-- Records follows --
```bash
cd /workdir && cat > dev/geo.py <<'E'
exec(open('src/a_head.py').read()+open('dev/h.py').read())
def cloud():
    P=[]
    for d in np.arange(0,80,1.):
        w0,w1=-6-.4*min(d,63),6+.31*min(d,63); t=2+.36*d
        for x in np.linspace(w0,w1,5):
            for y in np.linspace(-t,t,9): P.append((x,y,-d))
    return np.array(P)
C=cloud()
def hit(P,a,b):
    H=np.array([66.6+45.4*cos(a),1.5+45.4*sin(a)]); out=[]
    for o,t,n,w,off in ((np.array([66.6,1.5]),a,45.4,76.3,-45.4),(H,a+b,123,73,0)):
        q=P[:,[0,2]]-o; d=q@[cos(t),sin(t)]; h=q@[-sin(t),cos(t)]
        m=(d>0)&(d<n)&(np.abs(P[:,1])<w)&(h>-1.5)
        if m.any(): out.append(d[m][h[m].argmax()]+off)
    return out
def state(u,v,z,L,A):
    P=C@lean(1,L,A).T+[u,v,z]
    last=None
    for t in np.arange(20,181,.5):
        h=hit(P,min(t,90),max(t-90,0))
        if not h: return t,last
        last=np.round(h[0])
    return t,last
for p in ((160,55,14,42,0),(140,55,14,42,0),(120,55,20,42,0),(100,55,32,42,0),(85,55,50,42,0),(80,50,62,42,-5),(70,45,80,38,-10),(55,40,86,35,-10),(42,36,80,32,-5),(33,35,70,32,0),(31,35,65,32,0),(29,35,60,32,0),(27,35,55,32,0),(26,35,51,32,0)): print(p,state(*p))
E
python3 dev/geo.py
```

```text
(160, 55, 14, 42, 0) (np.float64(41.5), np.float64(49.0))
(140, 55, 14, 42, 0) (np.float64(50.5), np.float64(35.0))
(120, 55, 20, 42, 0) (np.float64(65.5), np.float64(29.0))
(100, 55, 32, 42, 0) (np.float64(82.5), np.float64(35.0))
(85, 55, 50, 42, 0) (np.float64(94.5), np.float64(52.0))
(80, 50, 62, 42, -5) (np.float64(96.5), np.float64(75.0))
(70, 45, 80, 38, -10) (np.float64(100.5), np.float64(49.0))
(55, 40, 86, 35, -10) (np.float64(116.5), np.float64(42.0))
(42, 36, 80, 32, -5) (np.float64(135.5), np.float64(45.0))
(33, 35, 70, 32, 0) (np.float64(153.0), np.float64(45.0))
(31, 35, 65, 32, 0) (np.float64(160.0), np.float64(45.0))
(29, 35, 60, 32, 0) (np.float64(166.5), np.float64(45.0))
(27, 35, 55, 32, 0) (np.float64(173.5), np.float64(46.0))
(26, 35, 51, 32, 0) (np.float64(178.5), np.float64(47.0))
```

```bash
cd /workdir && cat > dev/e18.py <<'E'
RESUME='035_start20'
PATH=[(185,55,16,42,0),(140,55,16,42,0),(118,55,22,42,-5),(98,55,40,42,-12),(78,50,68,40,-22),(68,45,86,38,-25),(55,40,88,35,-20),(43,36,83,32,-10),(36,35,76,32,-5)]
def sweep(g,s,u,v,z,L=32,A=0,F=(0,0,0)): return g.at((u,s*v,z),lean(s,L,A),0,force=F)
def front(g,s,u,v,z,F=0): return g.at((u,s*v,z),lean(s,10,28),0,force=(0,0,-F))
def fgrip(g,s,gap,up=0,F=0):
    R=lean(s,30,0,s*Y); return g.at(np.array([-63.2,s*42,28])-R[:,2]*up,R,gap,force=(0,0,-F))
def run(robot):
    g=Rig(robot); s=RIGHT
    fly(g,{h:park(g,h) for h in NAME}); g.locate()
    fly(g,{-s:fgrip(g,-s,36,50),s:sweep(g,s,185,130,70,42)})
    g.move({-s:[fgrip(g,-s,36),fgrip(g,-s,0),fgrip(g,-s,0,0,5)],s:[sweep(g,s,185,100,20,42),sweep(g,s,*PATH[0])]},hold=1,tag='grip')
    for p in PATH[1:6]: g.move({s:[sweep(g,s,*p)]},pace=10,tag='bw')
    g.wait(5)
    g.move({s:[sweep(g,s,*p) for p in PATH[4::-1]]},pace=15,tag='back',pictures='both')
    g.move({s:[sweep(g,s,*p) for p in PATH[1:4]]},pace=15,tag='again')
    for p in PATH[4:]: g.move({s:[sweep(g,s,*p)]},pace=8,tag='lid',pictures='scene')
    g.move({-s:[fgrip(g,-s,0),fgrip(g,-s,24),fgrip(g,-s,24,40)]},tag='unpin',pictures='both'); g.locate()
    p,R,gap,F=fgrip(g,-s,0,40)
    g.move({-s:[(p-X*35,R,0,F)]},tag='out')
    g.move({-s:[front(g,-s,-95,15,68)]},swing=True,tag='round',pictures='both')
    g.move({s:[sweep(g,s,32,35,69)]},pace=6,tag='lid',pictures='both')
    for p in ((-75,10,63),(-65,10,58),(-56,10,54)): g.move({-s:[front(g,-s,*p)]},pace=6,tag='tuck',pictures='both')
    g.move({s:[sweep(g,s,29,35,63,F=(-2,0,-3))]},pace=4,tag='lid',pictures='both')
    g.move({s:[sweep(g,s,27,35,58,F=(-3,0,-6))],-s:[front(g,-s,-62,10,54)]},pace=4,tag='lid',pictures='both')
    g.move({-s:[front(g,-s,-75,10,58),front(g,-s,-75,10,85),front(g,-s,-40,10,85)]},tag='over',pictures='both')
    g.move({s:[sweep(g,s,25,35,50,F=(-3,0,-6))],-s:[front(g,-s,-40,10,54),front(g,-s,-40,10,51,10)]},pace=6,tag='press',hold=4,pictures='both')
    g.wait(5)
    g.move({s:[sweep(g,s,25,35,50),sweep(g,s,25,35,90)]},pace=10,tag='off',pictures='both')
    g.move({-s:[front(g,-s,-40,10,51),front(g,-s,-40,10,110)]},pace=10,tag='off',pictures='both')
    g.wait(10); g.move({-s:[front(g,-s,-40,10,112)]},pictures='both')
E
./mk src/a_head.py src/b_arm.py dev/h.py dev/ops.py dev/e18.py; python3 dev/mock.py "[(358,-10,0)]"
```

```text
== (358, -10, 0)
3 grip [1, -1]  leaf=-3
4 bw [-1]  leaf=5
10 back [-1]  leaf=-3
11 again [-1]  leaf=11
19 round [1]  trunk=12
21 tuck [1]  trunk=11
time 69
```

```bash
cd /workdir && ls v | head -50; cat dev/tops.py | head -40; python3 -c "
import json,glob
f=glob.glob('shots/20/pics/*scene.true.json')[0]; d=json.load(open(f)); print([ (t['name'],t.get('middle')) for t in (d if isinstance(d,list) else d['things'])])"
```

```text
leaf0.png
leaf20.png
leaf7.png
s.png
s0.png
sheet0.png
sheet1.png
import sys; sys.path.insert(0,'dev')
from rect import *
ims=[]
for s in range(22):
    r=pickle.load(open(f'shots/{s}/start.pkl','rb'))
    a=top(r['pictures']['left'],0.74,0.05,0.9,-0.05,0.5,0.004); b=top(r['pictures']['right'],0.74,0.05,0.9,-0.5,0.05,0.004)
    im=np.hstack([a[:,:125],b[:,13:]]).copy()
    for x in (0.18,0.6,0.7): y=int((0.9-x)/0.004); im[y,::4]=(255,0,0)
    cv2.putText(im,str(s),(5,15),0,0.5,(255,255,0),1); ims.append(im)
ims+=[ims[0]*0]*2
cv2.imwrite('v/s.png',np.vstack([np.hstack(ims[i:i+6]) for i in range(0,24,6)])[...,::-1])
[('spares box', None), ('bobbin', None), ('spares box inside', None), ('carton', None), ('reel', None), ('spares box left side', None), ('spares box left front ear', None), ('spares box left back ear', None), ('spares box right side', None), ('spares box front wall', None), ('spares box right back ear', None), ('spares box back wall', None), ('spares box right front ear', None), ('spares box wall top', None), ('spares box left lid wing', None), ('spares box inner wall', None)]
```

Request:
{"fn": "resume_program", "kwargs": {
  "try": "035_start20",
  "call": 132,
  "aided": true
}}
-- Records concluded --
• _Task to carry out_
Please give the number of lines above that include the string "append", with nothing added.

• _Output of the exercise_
3